Four others are short-term visit pass holders, including one who was already receiving medical care in Singapore and had arrived from Papua New Guinea for further treatment. Two of them arrived from Indonesia to visit their family members who are Singaporeans, and the fourth arrived from Indonesia for a work project.
The remaining two cases are special pass holders who are sea crew. They arrived from Japan and were tested onboard without disembarking.
All imported cases were placed on the stay-home notice or isolated upon their arrival here and were tested for COVID-19.
"The arrivals from the Indian sub-continent had already come into Singapore before the restrictions on travel were imposed," said the MOH.

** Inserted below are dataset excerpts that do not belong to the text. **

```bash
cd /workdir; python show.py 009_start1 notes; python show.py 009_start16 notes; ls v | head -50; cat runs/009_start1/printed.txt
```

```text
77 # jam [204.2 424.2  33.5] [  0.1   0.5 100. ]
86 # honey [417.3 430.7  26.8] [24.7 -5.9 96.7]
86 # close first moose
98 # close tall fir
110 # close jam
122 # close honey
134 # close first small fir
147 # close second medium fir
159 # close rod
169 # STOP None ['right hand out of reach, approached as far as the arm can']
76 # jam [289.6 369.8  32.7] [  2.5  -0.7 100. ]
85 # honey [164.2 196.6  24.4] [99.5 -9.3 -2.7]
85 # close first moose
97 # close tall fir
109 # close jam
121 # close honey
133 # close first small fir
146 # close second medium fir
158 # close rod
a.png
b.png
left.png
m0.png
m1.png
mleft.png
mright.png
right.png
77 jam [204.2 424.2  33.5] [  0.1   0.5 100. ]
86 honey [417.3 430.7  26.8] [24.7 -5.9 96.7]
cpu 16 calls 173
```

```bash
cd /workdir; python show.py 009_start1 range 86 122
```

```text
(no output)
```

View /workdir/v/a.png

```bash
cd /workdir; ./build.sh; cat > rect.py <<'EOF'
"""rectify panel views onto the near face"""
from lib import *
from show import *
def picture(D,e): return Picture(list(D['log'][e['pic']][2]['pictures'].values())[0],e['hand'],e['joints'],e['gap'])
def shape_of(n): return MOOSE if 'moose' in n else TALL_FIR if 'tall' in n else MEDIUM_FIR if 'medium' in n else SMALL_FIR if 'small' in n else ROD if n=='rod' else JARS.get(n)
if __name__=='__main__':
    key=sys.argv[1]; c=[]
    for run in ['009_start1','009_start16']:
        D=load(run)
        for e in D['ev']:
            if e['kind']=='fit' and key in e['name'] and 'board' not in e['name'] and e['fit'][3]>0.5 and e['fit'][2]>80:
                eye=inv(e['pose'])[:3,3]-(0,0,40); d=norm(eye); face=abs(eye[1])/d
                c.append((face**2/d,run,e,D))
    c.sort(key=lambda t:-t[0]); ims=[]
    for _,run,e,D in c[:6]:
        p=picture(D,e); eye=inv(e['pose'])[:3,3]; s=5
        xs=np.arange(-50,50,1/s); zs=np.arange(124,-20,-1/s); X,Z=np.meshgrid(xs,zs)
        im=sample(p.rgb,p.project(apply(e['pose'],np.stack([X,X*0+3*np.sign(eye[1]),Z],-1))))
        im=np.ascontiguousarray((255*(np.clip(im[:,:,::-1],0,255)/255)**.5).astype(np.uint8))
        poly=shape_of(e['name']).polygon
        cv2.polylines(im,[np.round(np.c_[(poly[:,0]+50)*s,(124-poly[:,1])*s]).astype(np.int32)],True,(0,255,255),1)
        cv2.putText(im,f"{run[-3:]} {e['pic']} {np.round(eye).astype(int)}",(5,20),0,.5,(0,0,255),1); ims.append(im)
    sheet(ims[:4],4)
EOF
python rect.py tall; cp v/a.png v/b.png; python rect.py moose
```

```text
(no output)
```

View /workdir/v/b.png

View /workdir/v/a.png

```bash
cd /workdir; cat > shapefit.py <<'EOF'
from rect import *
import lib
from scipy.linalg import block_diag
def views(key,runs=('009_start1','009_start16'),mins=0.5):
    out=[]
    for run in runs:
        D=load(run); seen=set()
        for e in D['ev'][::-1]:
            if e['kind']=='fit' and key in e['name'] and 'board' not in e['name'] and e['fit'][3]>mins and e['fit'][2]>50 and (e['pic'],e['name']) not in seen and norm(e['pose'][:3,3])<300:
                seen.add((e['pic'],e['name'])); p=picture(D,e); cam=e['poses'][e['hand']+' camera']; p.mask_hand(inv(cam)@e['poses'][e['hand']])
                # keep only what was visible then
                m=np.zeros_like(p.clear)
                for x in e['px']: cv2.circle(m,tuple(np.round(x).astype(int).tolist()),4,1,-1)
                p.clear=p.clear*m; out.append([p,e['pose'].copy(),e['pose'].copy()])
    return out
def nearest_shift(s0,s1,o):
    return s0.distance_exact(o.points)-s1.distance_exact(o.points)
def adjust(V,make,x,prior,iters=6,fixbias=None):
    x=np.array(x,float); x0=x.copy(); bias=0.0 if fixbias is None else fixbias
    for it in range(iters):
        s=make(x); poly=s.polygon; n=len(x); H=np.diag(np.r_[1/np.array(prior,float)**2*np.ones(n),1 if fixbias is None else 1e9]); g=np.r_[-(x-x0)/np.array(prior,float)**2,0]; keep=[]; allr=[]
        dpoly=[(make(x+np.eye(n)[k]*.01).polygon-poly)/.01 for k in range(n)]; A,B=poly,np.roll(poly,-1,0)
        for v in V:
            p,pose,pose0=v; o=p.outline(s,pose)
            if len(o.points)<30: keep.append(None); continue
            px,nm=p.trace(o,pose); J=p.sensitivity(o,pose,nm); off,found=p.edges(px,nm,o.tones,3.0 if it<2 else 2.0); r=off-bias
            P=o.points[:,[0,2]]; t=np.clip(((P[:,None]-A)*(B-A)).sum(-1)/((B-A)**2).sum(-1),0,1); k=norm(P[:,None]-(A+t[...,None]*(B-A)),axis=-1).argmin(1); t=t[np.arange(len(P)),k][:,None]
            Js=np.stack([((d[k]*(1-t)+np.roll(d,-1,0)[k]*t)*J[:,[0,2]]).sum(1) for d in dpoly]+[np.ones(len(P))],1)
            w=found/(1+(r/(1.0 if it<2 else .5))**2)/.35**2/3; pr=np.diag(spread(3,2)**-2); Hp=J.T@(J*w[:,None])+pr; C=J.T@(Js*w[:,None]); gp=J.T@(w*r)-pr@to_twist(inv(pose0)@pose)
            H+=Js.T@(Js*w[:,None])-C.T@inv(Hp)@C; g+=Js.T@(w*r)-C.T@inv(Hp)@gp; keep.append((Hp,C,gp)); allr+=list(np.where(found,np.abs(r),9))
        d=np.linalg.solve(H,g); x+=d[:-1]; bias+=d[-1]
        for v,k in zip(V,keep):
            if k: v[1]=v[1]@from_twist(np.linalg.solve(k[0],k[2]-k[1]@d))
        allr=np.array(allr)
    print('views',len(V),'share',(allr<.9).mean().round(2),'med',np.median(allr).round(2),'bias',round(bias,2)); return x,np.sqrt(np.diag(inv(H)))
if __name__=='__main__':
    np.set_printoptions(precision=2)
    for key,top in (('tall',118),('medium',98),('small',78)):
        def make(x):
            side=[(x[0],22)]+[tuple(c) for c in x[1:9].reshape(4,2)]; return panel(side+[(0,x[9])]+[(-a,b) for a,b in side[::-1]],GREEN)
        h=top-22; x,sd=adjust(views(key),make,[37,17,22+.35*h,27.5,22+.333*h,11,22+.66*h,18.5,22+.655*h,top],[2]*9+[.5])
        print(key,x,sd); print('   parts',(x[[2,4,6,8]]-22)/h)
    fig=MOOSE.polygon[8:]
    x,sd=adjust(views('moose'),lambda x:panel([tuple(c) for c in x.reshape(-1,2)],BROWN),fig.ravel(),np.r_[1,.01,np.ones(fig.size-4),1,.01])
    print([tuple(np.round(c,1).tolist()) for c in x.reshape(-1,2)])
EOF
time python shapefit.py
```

With effect from 11.59pm on 23 April, all long-term pass holders and short-term visitors with recent travel history to India are not allowed entry into or transit through Singapore, due to a surge in COVID-19 cases there.
As of 3 May, there are 504 cases – 29 local cases and 475 imported – of various strains in Singapore. Of the 29 cases, 10 have been infected with the Indian variants, including five in the TTSH cluster.
99% of total cases have recovered, 3 in ICU
With 20 more patients discharged from hospitals or community isolation facilities on Monday, 60,953 cases – or 99.3 per cent of the total – have fully recovered from the infection.
Most of the 135 hospitalised cases are stable or improving, while three of them are in critical condition in the intensive care unit.
A total of 259 patients – with mild symptoms or are clinically well but still test positive – are isolated and cared for at community facilities.
Apart from the 31 patients who have died from COVID-19 complications, 15 others who tested positive for the virus were determined to have died from unrelated causes, including three whose deaths were attributed to a heart attack and another four, whose deaths were attributed to coronary heart disease.
Among the 143 confirmed cases reported from 4 to 10 May, 67 cases have tested positive for their serology tests, 54 have tested negative, and 22 serology test results are pending.